I would be willing to pay $5 for a gallon of gas if I could get a 10% increase in the portfolio. (a recent client comment)
I’ve already noted that 2016 is off to a rough start. Many attribute this year’s weakness in the market due to a variety of reasons, i.e., China, Global Slowing, Fed tightening and falling Oil prices. This week I want to focus on why oil is falling.
The price of crude is down roughly 25% this year, which in turn has dragged down energy company shares by ~ 6.7%, which has helped pull the overall index down roughly 6% for the year..
Here's what experts think is going on:
A long run of high oil prices inspired drillers to develop new techniques and to go to new places to find more oil, and they succeeded.

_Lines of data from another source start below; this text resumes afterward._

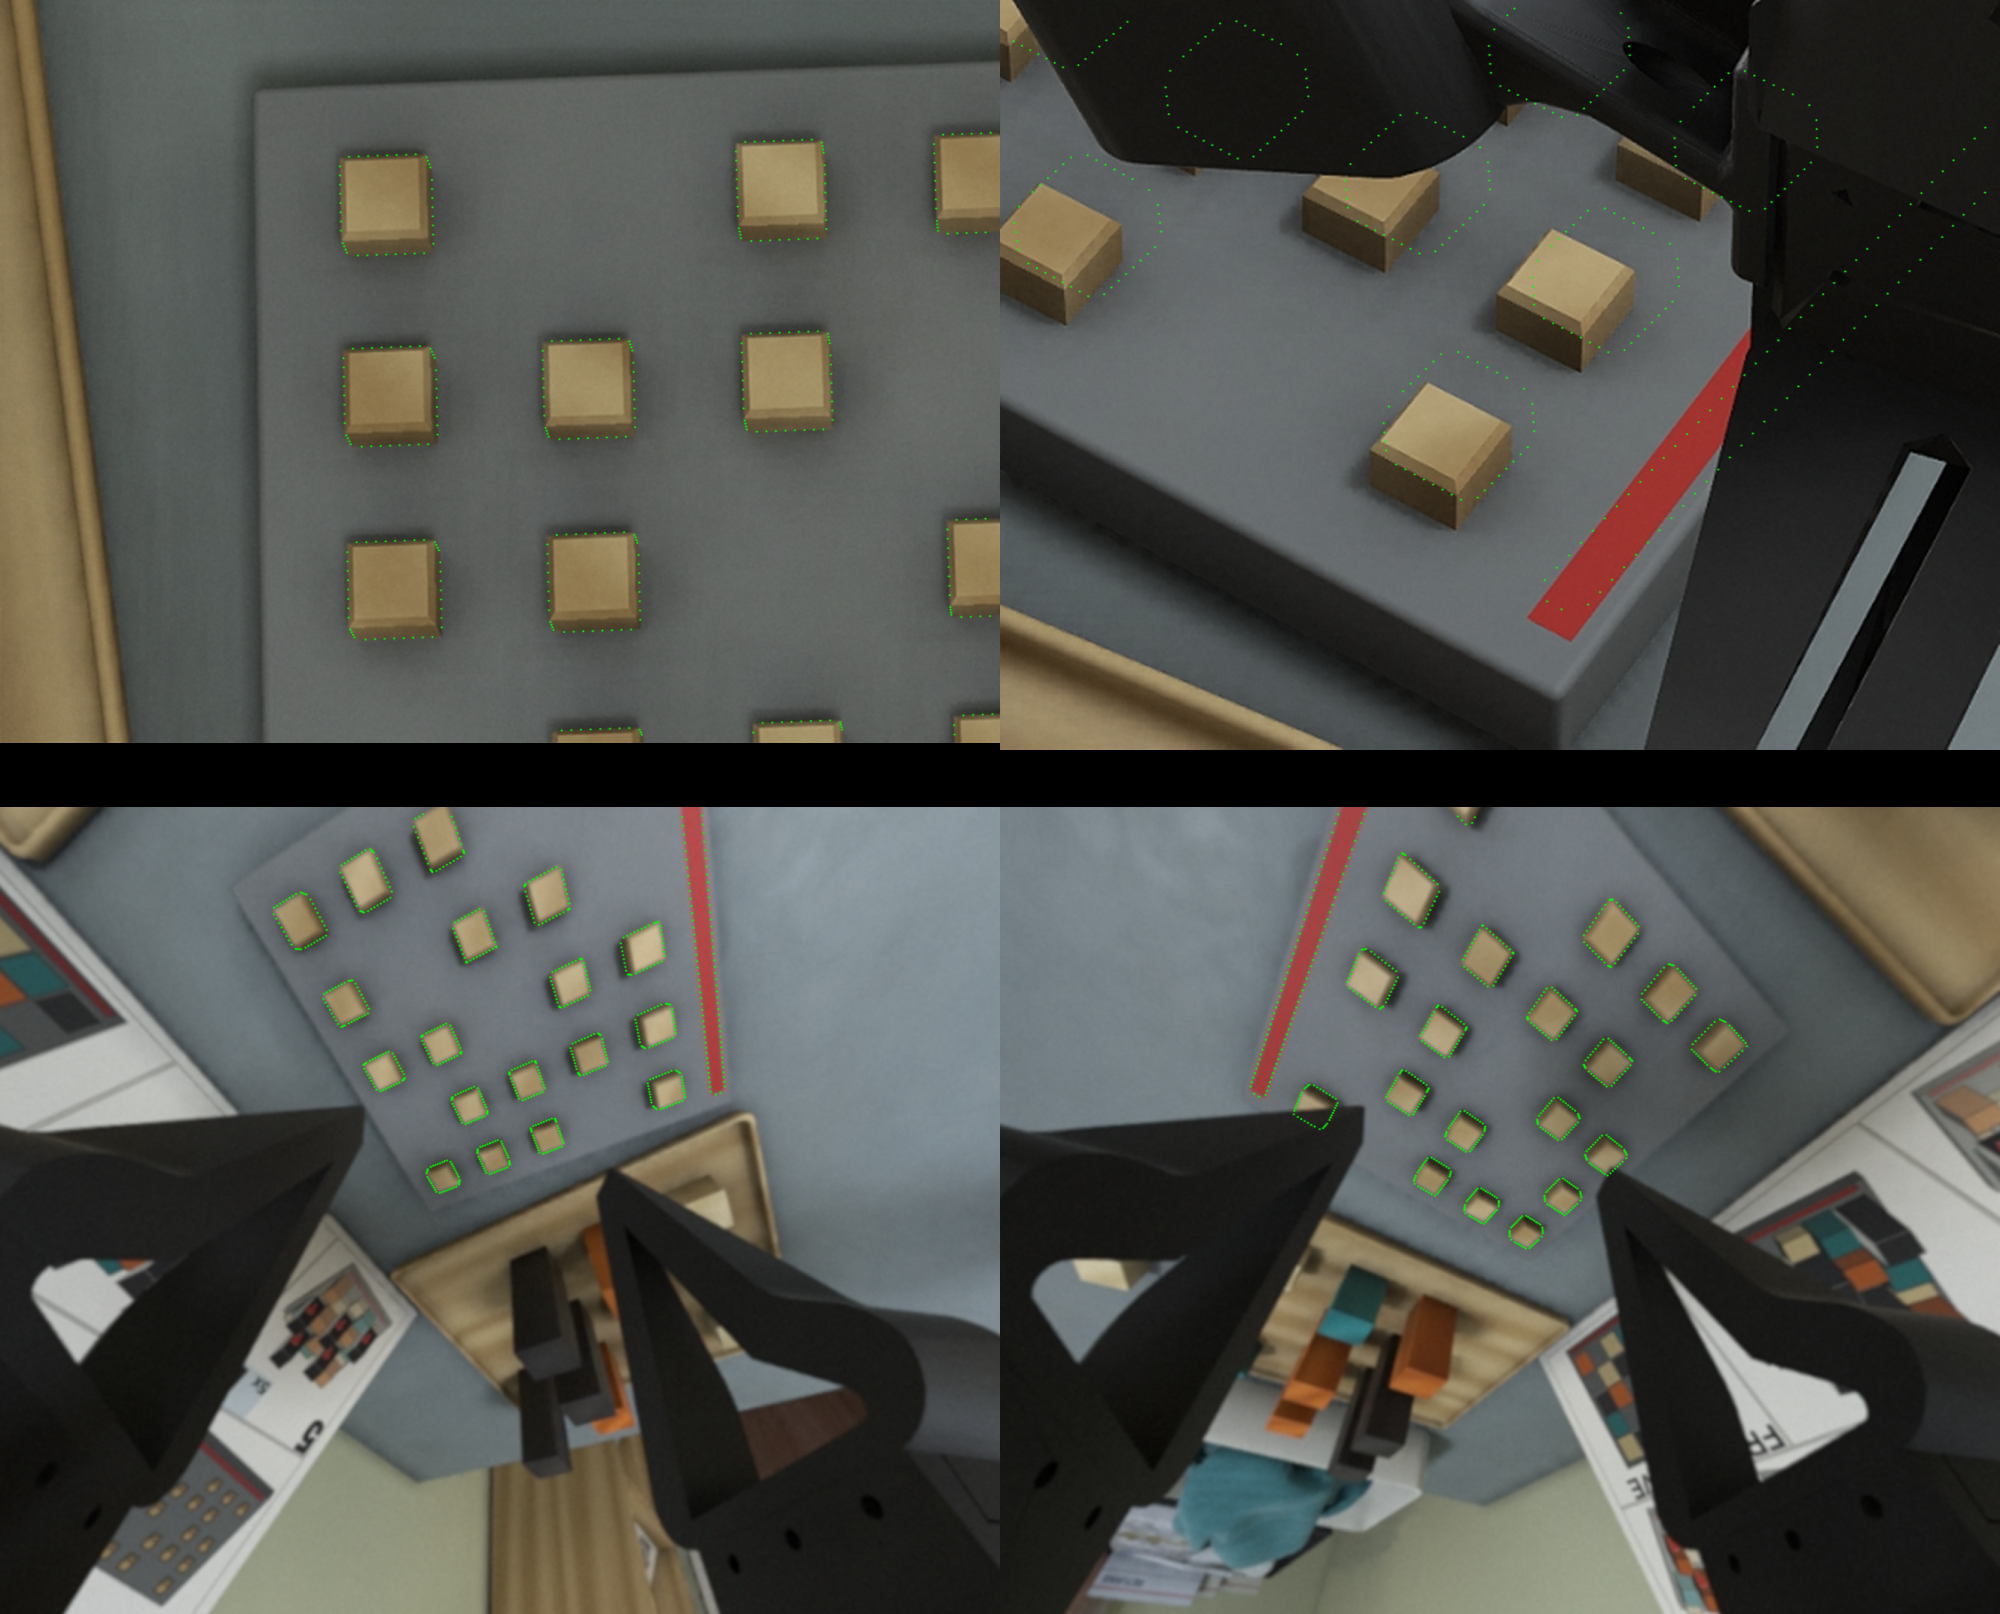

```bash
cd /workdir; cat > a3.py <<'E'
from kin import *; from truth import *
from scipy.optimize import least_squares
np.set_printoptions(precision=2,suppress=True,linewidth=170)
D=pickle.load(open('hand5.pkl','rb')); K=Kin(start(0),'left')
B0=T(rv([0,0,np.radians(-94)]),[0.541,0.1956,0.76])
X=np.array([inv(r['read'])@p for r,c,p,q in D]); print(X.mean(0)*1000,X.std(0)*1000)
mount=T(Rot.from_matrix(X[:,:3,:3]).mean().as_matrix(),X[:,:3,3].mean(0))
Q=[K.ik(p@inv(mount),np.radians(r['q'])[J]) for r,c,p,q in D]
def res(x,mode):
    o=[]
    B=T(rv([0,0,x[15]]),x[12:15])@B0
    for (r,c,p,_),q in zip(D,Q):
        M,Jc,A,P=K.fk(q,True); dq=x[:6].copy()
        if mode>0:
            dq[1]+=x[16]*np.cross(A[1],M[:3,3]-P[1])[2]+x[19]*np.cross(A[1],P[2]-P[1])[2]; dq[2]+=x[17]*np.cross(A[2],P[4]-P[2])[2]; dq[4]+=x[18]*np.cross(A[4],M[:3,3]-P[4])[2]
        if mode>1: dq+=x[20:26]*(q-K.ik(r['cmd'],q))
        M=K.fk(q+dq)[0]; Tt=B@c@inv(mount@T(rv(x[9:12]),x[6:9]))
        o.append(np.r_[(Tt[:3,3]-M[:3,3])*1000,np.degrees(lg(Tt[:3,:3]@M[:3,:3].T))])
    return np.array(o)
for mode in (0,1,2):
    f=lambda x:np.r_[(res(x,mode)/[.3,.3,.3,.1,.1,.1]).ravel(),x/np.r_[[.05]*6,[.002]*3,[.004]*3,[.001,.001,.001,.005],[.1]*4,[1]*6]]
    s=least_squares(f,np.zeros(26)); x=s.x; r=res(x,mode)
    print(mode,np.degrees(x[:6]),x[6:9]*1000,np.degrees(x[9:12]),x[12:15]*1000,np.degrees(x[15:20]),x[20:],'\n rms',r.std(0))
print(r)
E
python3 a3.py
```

In the U.S., improved oil drilling technologies, known generally as fracking, have added more oil to the global market than the total production of any other nation in OPEC other than Saudi Arabia
As production grew, producers in the U.S. and abroad did not cut back production very much, despite the low prices, and supply continued to outpace demand.
U.S. stockpiles are now at their highest level in at least 80 years and the International Energy Agency predicts that during the first half of this year, global oil supply could outstrip demand by 1.5 million barrels per day.
Demand for crude has been growing steadily, but that may not last because economic growth in China, the world's second-largest oil consumer after the U.S., is slowing.
So why do low oil prices hurt the stock market?
Oil company profits are plummeting, so oil company shares are plummeting, and that is dragging down the whole market.
Analysts estimate that profit for S&P 500 companies in total are on track to be down a recession-like 5.8 percent for 2015, but if energy companies were removed from that figure, S&P 500 profits would be up a very healthy 5.7 percent for the full year.
That profit drop directly leads to lower share prices that drag down entire indexes. Two of the biggest oil companies in the world, Exxon and Chevron, are part of the 30-member Dow Jones industrial average. Of the 20 biggest share price losers in the S&P 500 this year, 13 are energy companies.
Investors are also selling shares of companies that may have exposure to the oil industry, like certain banks. Now the price of oil has now fallen so low that investors are also worried that it could mean global economic growth is much weaker than expected, which could hurt all companies.
Another theory to suggest a lot of the selling has been coming from the Sovereign Wealth Funds (SWFs), and the largest SWFs are in oil exporting countries. The point was/is that with Crude's Crash these countries all need cash and the quickest way to get it is for the SWFs to sell securities.